Attorney Discipline – Suspension (By Consent)
Respondent: Jalal J. Dallo
P Number: 72879
County: Oakland
City: Bloomfield Hills, Michigan
Case No.: 25-053-GA
Document Type: Notice of Suspension (By Consent)
Issued: February 4, 2026
Effective: February 4, 2026
Discipline Summary
The Attorney Grievance Commission approved, and Tri-County Hearing Panel #4 accepted, an Amended Stipulation for Consent Order of Discipline. The stipulation included admissions to multiple allegations of misconduct and no-contest pleas to additional factual allegations set forth in the first amended formal complaint.
Underlying Conduct
During representation of a client in a criminal matter, the respondent accepted an envelope of documents from the client intended for delivery to a third person. Some of those documents contained requests and demands that the third person contact the victim in the case in an effort to influence or change her testimony.
Following this conduct, the respondent withdrew from the representation and was removed from the Oakland County Indigent Defense Services Office list of approved attorneys.

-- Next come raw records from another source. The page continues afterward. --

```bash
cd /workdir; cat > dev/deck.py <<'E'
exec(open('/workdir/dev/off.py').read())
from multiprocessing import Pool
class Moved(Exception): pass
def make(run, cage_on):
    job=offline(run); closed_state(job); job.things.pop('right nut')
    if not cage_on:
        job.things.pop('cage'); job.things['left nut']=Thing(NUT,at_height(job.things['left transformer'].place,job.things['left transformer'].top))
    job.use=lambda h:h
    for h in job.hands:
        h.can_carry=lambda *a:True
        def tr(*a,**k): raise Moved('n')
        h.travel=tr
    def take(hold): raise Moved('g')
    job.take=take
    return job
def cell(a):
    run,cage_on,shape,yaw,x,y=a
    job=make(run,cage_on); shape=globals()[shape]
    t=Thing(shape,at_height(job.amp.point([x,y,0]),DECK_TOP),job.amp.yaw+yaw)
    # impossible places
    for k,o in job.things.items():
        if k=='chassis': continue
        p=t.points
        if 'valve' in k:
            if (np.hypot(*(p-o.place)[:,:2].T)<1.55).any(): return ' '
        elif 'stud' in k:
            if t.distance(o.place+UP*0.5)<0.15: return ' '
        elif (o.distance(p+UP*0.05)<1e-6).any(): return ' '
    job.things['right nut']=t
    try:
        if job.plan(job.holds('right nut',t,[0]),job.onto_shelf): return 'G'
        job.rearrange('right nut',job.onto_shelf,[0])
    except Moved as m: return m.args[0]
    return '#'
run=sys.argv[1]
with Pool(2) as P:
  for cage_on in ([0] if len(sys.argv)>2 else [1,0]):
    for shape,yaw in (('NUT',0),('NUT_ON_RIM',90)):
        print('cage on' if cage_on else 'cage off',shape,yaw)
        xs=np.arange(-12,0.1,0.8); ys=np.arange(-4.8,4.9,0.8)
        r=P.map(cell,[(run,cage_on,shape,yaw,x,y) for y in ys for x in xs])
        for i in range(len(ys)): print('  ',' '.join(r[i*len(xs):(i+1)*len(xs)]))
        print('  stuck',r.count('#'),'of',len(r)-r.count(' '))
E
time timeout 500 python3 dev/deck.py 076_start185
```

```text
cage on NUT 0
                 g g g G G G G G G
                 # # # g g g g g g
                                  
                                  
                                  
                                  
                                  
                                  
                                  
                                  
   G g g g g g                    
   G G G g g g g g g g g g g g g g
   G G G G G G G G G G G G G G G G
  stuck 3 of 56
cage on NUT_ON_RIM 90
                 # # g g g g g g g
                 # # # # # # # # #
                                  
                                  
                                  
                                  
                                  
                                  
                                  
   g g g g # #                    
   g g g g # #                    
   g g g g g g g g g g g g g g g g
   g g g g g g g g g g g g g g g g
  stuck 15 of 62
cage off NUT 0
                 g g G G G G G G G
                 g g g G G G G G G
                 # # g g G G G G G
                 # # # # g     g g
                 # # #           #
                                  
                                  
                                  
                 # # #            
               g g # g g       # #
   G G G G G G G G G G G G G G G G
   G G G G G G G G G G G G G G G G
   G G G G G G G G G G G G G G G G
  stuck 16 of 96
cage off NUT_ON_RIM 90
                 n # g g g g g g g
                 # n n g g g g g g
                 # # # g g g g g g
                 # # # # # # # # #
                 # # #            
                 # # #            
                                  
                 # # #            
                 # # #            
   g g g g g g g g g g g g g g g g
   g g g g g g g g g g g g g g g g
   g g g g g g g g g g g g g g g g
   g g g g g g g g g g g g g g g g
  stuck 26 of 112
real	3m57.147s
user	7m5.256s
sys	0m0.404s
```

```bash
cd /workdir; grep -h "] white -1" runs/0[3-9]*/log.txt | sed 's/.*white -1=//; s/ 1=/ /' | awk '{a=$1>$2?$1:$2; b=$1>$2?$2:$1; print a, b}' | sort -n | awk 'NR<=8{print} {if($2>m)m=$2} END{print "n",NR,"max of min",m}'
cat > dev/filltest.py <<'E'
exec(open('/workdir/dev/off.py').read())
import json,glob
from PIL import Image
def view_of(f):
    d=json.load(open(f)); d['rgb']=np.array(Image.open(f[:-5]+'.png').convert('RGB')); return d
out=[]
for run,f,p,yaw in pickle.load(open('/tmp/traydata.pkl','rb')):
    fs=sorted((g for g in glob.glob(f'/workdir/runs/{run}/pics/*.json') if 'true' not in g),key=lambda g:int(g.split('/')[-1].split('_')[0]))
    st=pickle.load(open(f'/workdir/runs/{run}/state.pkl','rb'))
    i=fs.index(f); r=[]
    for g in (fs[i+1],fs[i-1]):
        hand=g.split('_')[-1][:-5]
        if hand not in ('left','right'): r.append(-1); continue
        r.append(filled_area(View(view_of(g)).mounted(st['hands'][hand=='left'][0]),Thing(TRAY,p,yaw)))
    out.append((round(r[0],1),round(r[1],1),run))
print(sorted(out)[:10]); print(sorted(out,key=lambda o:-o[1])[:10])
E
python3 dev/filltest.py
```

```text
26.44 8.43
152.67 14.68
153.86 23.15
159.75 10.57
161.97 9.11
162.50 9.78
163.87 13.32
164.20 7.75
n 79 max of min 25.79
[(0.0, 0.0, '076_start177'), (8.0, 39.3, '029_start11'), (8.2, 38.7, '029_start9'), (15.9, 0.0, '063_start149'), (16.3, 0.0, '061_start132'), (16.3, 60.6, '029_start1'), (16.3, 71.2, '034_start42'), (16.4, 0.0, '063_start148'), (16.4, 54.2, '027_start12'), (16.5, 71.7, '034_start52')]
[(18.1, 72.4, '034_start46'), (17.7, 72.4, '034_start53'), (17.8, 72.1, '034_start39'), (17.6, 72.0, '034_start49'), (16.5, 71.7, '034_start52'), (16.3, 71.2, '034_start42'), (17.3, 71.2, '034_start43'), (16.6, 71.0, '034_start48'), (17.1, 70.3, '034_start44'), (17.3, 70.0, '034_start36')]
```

As part of the consent agreement, allegations in paragraphs 63(a) and 63(c) of the first amended formal complaint were dismissed with prejudice.
Rule Violations Found
Based on the respondent’s admissions and no-contest pleas, the panel found violations of the following Michigan Rules of Professional Conduct:
- MRPC 3.4(c) – knowingly disobeying an obligation under the rules of a tribunal
- MRPC 8.4(a) – knowingly assisting or inducing another to violate tribunal rules
- MRPC 8.4(b) – conduct involving dishonesty, fraud, deceit, misrepresentation, or criminal law violations reflecting adversely on fitness to practice
- MCR 9.104(1) – conduct prejudicial to the proper administration of justice
- MCR 9.104(2) – conduct exposing the profession or courts to obloquy or reproach
- MCR 9.104(3) – conduct contrary to justice, ethics, honesty, or good morals
- MCR 9.104(4) – violation of professional conduct standards adopted by the Supreme Court
Sanction
- Suspension: 45 days
- Effective: February 4, 2026
- Costs assessed: $773.20
Why This Matters
This case sits squarely in the red zone of attorney ethics. Any conduct that touches a victim, even indirectly, through requests meant to shape testimony strikes at the integrity of the justice system itself. It is why the rules draw hard lines around interference, inducement, and tribunal obligations.
The removal from the indigent defense roster matters too. Public defense systems depend on trust. When that trust breaks, the consequences extend beyond one lawyer and one case.
This is discipline doing exactly what it is supposed to do.